Responsabilité juridique des acteurs en matière de sécurité des aliments

Marine Friant-Perrot, maître de conférences en droit privé à la faculté de Nantes (44), fait un rappel historique de l'apparition de ce nouveau droit alimentaire. Un tournant historique après les crises sanitaires des années 1990 (encéphalite spongiforme bovine, dioxine, OGM) qui ont donné lieu à de vives critiques à l'encontre des insuffisances du droit et de l'action communautaire.

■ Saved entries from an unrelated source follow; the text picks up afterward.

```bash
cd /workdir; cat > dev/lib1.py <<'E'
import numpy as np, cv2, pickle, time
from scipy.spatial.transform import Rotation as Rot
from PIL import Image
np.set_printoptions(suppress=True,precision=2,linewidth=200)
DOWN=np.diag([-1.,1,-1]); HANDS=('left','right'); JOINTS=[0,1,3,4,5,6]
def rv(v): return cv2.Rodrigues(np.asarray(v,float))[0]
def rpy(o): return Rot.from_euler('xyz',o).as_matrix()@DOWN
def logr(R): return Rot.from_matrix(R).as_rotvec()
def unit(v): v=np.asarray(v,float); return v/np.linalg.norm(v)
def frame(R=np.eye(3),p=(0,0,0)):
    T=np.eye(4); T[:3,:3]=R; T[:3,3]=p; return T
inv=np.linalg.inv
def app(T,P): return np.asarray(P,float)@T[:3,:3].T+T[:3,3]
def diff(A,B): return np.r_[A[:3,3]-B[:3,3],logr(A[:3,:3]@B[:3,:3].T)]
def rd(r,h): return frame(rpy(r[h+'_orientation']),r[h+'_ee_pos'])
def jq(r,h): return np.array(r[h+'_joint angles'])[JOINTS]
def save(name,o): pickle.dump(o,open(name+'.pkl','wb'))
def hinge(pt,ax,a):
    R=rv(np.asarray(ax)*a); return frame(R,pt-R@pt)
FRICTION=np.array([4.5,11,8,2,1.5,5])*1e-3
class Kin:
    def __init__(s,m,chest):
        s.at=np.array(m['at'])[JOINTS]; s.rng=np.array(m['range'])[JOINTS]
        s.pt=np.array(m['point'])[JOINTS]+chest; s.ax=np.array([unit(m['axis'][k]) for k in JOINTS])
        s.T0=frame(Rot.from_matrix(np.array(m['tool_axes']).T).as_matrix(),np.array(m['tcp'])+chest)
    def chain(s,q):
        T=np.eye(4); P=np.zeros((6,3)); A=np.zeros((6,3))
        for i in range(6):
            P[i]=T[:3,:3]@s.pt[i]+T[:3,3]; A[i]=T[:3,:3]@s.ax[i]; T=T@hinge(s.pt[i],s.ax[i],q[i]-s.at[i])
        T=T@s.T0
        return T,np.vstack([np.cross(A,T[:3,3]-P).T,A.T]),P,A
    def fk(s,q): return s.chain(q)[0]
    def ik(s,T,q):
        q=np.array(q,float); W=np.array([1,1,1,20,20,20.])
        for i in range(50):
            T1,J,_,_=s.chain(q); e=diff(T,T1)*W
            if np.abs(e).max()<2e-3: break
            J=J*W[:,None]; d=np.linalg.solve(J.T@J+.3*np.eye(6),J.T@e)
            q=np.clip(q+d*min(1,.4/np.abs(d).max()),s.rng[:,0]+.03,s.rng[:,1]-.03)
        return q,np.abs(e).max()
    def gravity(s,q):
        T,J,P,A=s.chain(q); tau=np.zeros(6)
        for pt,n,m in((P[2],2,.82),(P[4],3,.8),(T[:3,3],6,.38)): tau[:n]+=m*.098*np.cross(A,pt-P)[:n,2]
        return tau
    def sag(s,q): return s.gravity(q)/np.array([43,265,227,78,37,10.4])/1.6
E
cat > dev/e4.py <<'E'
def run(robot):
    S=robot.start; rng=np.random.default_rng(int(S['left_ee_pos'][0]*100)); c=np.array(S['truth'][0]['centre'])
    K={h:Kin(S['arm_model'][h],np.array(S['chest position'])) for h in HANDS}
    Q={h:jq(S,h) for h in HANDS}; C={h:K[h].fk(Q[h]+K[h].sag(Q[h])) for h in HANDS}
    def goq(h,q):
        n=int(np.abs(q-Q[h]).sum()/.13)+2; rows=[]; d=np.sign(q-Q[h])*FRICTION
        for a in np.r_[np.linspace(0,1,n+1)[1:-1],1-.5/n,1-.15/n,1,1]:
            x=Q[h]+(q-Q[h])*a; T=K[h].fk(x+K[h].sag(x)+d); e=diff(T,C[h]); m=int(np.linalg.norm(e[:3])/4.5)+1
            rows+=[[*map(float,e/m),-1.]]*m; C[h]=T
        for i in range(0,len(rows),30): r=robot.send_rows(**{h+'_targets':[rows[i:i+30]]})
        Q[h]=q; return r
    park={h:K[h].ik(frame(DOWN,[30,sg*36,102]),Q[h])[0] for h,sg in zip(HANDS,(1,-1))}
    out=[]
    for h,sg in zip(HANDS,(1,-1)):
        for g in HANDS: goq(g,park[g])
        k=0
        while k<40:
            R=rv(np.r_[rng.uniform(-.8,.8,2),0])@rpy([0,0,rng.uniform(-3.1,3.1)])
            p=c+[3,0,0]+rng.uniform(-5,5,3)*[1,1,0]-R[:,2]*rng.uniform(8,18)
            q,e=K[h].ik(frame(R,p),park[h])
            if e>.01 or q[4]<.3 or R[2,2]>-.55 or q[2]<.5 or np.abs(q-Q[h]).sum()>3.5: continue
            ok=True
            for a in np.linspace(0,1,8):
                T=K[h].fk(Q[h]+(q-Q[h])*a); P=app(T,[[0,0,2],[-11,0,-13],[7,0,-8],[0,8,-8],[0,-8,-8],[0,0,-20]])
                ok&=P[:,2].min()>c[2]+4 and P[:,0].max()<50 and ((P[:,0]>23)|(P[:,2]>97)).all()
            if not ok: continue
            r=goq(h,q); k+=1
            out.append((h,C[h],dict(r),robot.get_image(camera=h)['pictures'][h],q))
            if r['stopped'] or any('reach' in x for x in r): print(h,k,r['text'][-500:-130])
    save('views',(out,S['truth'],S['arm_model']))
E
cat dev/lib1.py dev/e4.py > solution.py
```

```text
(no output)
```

De nouvelles règles ont été mises en place, qui se sont traduites par l'européanisation forcée de la sécurité et l'adoption du règlement 'Food Law' en 2002 qui concerne tous les niveaux de la chaîne alimentaire. Les professionnels ont désormais une obligation de résultat avec la mise en oeuvre des moyens adaptés. Parmi ces obligations, citons la traçabilité des produits, l'auto-contrôle des entreprises, la coopération des entreprises, la sécurité des produits, la conformité des produits à la réglementation, la loyauté des transactions, l'information des consommateurs... La plupart de ces obligations existaient déjà mais ont été renforcées.

 

Rôle de l'expert dans la sécurité alimentaire
François-Henri Bolnot, chef de service sécurité sanitaire des aliments à l'École nationale vétérinaire de Maison-Alfort (94) rappelle que le périmètre d'intervention de l'expert en matière de sécurité des aliments est calqué sur celui de la chaîne alimentaire. Avec cette nouvelle réglementation, on n'a plus les outils disant ce qu'on a le droit de faire ou non, on doit mettre en oeuvre les moyens pour obtenir ce résultat. Pour y parvenir, les professionnels peuvent s'appuyer sur le guide des bonnes pratiques en matière d'hygiène, qui est la référence des professionnels et des pouvoirs publics. Dans chaque entreprise, de la plus petite à la plus grande, on doit enfin trouver un plan de maîtrise sanitaire.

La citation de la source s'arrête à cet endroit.